Maria Gadú é dessas cantoras que quanto mais você a ouve, mais perto você a quer. Sua voz muitas vezes enjoa, cansa, deteriora os ouvidos, mas quando estamos de bom humor, sua voz enaltece nossa alma e eleva nosso sorriso e, para amantes da boa música, sente a leveza e pureza de sua poesia cantada. Isso me aconteceu quando ela lançou seu primeiro belo disco, Maria Gadú (2009, Som Livre, 29,99): era música na novela do horário nobre, música nos comercias e músicas nas ruas, alto falantes, nos MP3 etc. Uma canseira ouvir Maria Gadú, ainda porque sua canção Shimbalauê era a mais executada em todos os quatro cantos do país. Maria Gadú surgiu como um verdadeiro achado para salvar a música popular brasileira e esse achado se deu bem no início, com tamanho talento e voracidade na sua voz e nas belas letras.
Mas com tanta agressividade pública da cantora em televisão, programas de rádios e internet, a imagem de Gadú foi cansando a tal ponto que suas músicas passaram a ser chatas. Rotineiras. Cansativas. Bobas. Precisava de um descanso o mais rápido possível e foi justamente isso o que ela fez: se reclusou e ficou quietinha no seu canto.
Prometi a mim mesmo que não compraria um disco sequer de Maria Gadú. Talvez pela canseira que ela tenha me dado e talvez pelas excentricidades que a própria cantora tenha lançado depois do belo disco de estreia. Lançou um disco ao vivo por um canal pago, mas esse disco é tão ímpar em sua carreira, que nem compensa comentar. Em seguida veio o chato disco com Caetano Veloso, com as mesmas repetições de seus outros dois discos anteriores e foi neste ponto que Maria Gadú se mostrou fadigosa, talvez pelas repetições. Mas neste interim de canções velhas e batidas, eis que surge uma nova Maria Gadú, capaz de nos enfeitiçar, nos enlouquecer e nos endiabrar com suas belas músicas.
O novo disco de Gadú, lançado em 2011 |
Mais Uma Página (2011, Slap, 29,99) é um disco totalmente diferente do primeiro a começar pela sonoridade, que está mais pop e mais estrangeiro e por canções mais singelas e fáceis de serem cantadas. Mesmo assim, Maria Gadú não está para brincadeiras e neste disco ela convidou pesos pesados de grande nome e com variantes distintas às suas. O disco é bonito, a capa é de uma beleza pura e o encarte é perfeito. Como ela mesma escreveu nesse encarte, “nasceu a fina flor”. Não podemos, em hipótese alguma, comparar este disco com o primeiro e a única comparação que faço é a qualidade. Talvez tentando impressionar o grande público logo de cara, no primeiro disco a cantora nos brindou com Chico Buarque (em uma música muito antiga e esquecida), uma música em francês de Edith Piaf e com canções próprias, canções essas que são de um profissionalismo puro e maduro.
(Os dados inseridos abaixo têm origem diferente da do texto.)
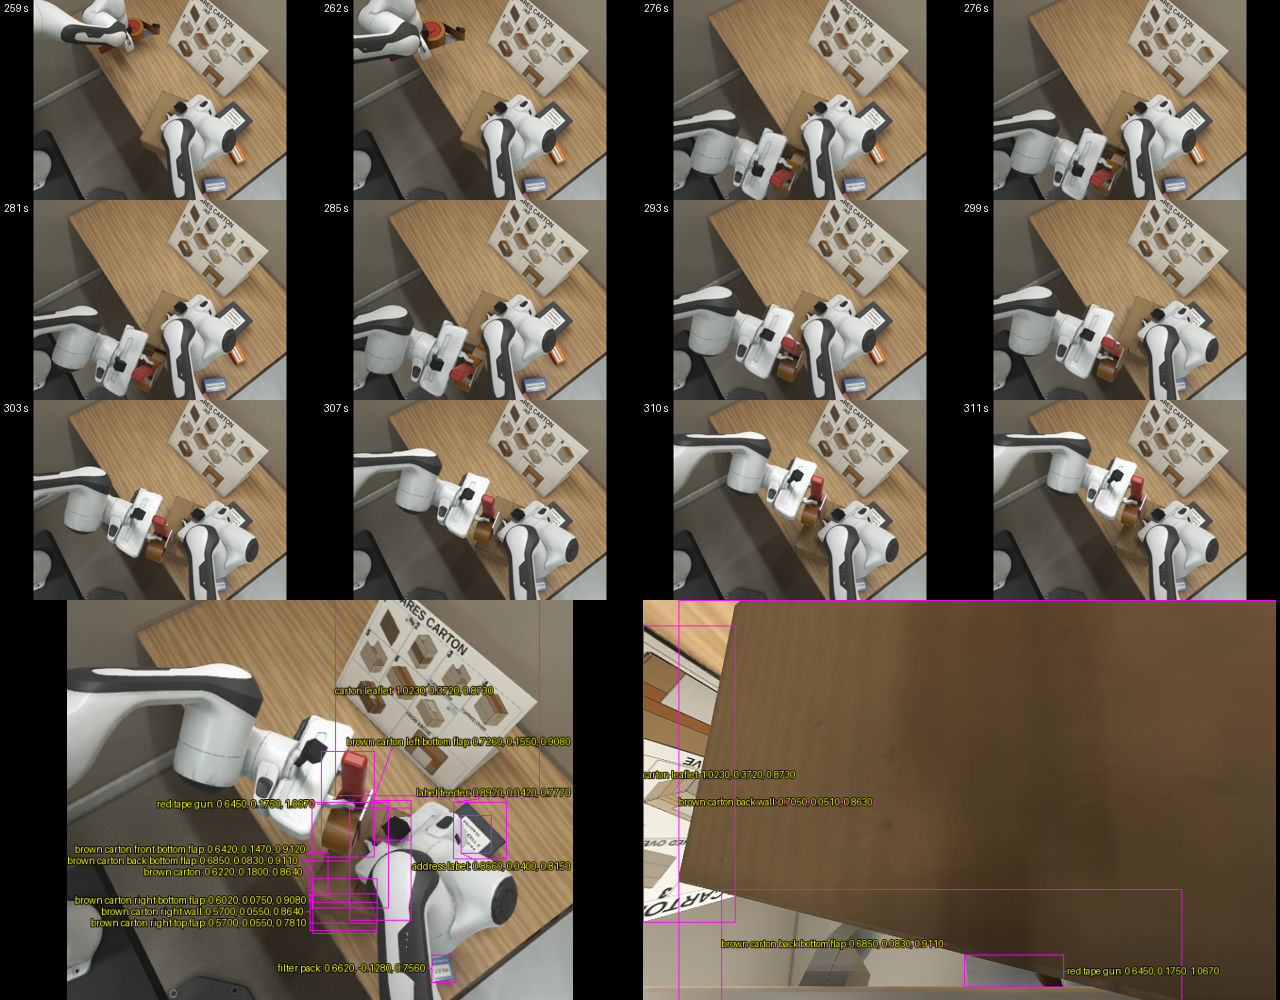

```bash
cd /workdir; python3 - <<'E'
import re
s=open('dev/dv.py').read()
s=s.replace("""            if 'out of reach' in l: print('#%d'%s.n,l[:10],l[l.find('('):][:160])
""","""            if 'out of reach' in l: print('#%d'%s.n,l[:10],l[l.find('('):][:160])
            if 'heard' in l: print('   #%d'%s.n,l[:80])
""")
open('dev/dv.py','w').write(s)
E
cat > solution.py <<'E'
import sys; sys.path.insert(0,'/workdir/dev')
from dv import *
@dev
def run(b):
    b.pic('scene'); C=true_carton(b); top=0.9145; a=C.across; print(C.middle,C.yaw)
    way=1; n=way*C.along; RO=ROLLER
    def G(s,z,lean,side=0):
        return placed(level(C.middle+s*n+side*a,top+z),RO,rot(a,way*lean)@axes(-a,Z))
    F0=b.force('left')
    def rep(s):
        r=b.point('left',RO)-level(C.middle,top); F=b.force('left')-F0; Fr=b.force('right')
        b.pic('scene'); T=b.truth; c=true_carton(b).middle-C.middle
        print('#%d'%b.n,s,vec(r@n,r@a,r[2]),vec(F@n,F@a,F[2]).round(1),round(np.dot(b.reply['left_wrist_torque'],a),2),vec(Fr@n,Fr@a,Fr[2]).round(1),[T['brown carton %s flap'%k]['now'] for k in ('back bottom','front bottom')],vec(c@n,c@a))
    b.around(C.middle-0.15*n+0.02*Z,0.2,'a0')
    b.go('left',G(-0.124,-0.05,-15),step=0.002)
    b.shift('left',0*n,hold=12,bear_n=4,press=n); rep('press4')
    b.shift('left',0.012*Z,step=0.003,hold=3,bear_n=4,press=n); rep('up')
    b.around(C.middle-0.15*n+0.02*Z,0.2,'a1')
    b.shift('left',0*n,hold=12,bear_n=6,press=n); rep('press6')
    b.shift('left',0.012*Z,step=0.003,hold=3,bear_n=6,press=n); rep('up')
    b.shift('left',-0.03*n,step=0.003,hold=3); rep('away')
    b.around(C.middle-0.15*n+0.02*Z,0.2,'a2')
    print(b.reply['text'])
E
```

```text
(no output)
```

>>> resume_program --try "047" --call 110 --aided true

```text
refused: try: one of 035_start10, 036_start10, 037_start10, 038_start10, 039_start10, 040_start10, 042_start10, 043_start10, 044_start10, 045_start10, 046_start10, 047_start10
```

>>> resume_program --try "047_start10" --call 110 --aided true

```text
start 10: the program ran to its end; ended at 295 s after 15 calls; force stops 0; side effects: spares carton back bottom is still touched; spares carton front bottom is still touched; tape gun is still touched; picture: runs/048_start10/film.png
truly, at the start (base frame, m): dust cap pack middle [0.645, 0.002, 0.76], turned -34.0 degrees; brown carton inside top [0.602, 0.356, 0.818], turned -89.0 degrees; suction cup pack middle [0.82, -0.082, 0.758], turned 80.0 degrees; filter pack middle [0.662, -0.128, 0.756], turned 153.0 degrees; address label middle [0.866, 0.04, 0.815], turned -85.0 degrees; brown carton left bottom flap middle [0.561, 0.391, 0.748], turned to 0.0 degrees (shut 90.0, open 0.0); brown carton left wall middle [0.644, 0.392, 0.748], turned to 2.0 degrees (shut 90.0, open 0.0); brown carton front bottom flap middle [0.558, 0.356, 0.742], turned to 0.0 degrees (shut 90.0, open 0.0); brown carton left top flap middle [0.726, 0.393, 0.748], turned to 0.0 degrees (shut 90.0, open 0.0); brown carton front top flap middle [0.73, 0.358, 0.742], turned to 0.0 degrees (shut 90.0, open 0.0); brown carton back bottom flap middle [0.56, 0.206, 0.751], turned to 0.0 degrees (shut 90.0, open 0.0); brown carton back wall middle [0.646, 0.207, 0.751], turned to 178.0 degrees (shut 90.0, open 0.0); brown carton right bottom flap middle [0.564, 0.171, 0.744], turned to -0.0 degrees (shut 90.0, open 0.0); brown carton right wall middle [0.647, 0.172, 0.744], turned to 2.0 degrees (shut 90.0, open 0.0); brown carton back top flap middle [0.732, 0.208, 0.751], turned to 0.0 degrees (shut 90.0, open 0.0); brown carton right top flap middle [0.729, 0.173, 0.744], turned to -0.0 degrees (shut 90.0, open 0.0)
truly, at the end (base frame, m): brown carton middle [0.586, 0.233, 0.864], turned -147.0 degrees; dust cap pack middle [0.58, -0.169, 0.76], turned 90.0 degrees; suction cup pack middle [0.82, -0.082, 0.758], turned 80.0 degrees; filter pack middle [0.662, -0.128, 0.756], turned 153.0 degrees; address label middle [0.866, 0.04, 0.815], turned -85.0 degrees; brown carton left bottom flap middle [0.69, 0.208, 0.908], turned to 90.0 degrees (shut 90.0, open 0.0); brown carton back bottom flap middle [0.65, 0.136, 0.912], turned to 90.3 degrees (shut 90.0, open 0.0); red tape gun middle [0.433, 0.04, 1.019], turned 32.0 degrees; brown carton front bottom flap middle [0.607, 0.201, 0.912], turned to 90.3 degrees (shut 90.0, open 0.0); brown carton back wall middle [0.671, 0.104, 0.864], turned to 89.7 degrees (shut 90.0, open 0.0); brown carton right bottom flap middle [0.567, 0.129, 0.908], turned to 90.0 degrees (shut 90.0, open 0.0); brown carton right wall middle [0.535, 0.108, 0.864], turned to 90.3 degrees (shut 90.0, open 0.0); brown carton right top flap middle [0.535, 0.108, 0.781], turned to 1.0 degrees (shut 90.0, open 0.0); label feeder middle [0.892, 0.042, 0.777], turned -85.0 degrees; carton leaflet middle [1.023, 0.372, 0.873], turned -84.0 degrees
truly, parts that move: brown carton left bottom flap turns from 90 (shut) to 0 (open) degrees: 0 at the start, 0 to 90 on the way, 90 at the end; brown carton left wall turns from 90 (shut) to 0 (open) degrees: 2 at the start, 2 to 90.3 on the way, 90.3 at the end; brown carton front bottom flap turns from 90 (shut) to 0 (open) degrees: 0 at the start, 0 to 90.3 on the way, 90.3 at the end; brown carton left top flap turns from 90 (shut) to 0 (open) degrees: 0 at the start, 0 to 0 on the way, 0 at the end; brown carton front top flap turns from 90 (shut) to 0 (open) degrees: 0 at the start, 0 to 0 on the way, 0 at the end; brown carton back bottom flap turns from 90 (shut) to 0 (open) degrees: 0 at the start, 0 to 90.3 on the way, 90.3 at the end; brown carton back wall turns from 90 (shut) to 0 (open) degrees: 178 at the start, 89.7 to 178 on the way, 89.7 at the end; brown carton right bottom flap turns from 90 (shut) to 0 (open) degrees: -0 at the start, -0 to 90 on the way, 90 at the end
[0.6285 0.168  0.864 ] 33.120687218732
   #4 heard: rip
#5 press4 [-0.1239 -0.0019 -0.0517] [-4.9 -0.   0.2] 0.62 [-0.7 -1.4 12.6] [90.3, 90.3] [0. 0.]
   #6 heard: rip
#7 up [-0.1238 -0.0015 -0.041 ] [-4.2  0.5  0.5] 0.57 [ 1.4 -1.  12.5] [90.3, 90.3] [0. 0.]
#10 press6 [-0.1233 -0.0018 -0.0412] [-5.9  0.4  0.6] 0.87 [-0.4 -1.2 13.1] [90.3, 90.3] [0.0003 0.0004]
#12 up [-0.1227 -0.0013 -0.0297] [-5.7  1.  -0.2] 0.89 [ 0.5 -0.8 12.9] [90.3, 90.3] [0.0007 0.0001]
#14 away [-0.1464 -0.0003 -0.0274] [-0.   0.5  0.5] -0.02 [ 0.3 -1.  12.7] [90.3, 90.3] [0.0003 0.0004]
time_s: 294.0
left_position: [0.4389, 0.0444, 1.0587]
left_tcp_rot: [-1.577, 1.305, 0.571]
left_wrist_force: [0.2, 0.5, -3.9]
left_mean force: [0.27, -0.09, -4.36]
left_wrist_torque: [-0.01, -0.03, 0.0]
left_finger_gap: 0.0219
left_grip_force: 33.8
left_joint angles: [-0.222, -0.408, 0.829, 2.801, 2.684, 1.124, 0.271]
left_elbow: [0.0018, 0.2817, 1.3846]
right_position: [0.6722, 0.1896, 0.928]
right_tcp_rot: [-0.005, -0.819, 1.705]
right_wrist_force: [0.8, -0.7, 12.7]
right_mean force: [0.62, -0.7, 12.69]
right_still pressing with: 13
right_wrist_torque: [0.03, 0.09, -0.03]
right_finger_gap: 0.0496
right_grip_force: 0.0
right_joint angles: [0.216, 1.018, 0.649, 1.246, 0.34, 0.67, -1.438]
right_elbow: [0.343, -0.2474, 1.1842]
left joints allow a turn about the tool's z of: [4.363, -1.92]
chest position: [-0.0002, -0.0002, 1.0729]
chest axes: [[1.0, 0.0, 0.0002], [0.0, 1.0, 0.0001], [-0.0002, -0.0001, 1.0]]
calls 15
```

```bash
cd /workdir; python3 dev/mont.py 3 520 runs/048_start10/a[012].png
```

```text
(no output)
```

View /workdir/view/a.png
Mais Uma Página é o inverso de um passeio lírico e vai além das fronteiras que tentaram impedir o caminho da cantora nesse intervalo em que lançava um disco ao vivo e a compilação com Caetano. Músicas realmente bonitas fazem parte deste estribilho saudável e charmoso, que vale a pena conferir.
No Pé do Vento é o pseudônimo do título do álbum e é uma canção que gruda em nossas mentes puramente por ser fácil de cantar, nos enfeitiça e encanta, o que não acontece com Tarengué, que mais se parece com Shimbalauê, do primeiro disco. Pode não parecer, mas Gadú tem suas preferências indígenas e isso fica mais que provado nessas duas canções e talvez, em seu terceiro disco, venha mais um pertencente a tribo. Estranho Natural é perfeita, rápida, com um toque de quero mais. Um recado dado numa forma lisonjeira e natural. Em Reis ela canta, grita, estoura seus poros e destoa todo o seu carisma para provar que é uma cantora diferente. Axé Acappella é uma música complicada, mas nem assim ruim. É longa, extensa, mas mesmo com esses itens, Gadú consegue dar conta do recado.
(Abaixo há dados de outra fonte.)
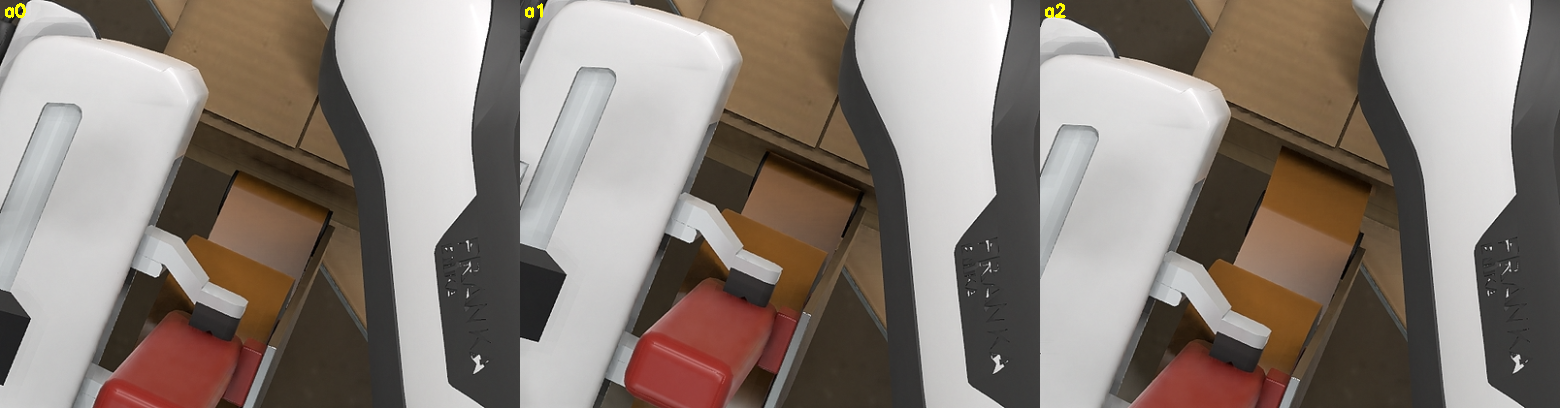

Oração ao Tempo é cansativa e parece que Gadú pegou gosto de reverenciar Caetano Veloso. A música é uma das mais regravadas do cantor e neste disco ele fica um pouco mais enxuta e bonita. Mas Maria Gadú não é só uma cantora de regravações, tanto que gravou músicas a altura de uma verdadeira artista, talvez pensando num futuro próximo. Músicas como Linha Tênue, Estranho Natural e Reis demonstram o quanto a artista pensa em sua carreira para daqui a um tempo. As canções são de uma naturalidade extrema, capaz de nos fazer apaixonar pela cantora num piscar de olhos.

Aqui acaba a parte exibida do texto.